PESHAWAR, Jan 4: The Khyber Pakhtunkhwa government has begun work on a plan to establish an industrial estate at Malakand and supply it inexpensive electricity from the public sector Malakand-III hydel power generation unit.

According to provincial industries secretary Fazal-i-Karim, the proposed industrial estate will be built at Dargai in Malakand division, a tax-free zone.

“We expect the Malakand industrial estate to be a big success as it entails huge incentives for entrepreneurs and six parties have already shown interest in setting up their industrial units there,” Mr Karim told a news conference here on Friday.The news conference was organised to highlight the provincial government’s performance and achievements in the industrial and mines sectors.

Flanked by provincial information minister Mian Iftikhar, the industries secretary said the provincial government had already released funds for acquiring land to set up the industrial estate.

He said the government attached great significance to the project as it was expected to attract potential investors from Khyber Pakhtunkhwa and other provinces alike.

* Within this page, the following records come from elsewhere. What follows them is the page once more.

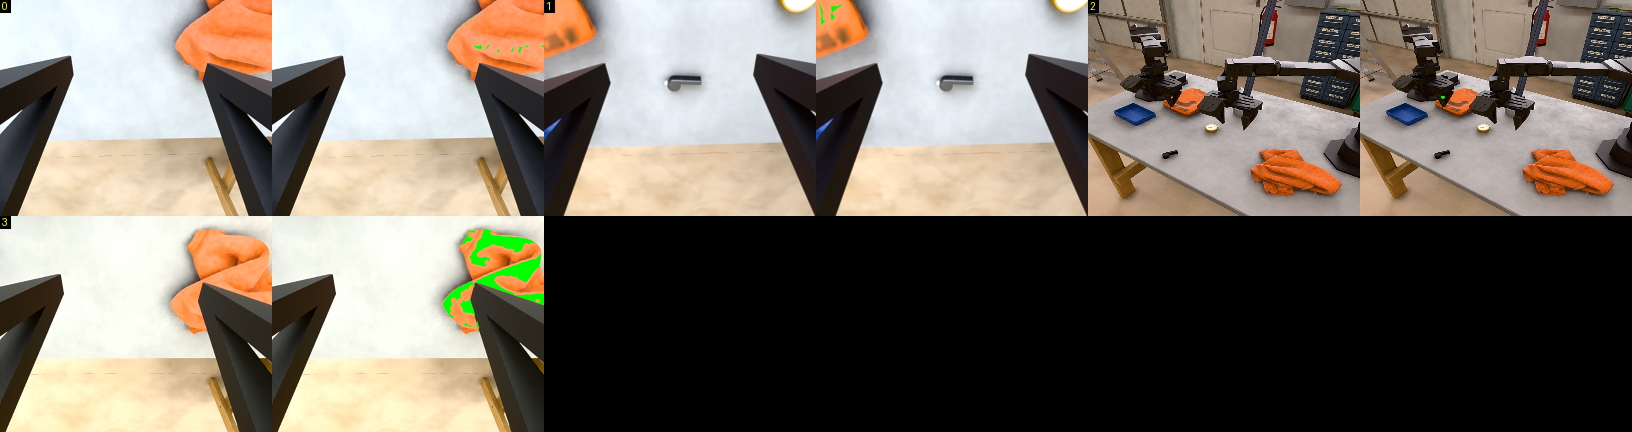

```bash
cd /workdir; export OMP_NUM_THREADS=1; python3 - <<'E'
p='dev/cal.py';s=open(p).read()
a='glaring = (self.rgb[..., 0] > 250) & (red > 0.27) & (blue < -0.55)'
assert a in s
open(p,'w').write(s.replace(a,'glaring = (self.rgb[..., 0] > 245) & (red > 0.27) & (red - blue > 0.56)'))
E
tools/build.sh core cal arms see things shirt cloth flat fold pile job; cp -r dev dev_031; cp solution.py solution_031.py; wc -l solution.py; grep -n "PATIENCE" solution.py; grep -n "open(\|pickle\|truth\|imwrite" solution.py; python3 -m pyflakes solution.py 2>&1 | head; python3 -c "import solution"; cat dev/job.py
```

The secretary said the industrial estate would be situated at a place where the income tax law did not extend and hence, it would be a big attraction for industrialists.

He added that the industrial would be provided with uninterrupted electricity 24 hours every day from the nearby provincial public sector Malakand-III hydel power unit at subsidised rates, making it attractive for the private sector.

Speaking on the occasion, the information minister said the provincial government should be credited for its efforts to keep the industrial wheel moving in Khyber Pakhtunkhwa amidst militancy and law and order situation.

“The situation was so precarious that even the operational industrial units were faced with risks of closure because of militancy, but the provincial government took it as a challenge and did its best to keep protect the manufacturing sector from experiencing a complete halt during the past four and a half years,” he said.

He did not agree with a questioner when asked that the provincial government failed to give an industrial policy to the province and the number of sick industrial units had increased since the sitting provincial government took over in 2008.

“We cannot see the industrial sector in isolation as it is a fact that industrial activities have suffered because of threats and risks associated with the spread of militancy in Khyber Pakhtunkhwa,” said Mr Iftikhar.

Provincial mines and minerals minister Mehmood Zeb, who was also present on the occasion, said it would be wrong to assume that industrial activities in the province had come to a halt, adding that Khyber Pakhtunkhwa’s cement factories were not only meeting local demand for the cement, rather, a substantial amount of cement was being exported to Afghanistan as well.

He said more than 4000 marble units, he added, were operational in the province, meeting local demand for marble by the construction sector and providing jobs to thousands of people in several of the densely populated districts of the province.

The industries secretary said the government was also working on a plan to expand Hattar Industrial Estate, which was the most successful among the industrial estates in Khyber Pakhtunkhwa.

He said apart from acquiring 424 acres for the extension of Hattar industrial estate, the government had allocated a substantial amount of money for the rehabilitation and reconstruction of facilities in the existing industrial estate.

Besides, the minister said the government was also working on the establishment of a special economic zone cum reconstruction opportunity zone at Nowshera, near Peshawar, for which 1000 acres would be acquired. “The project will facilitate the establishment of some 700 industrial units where from 14,000 to 17,500 people will get jobs,” he said.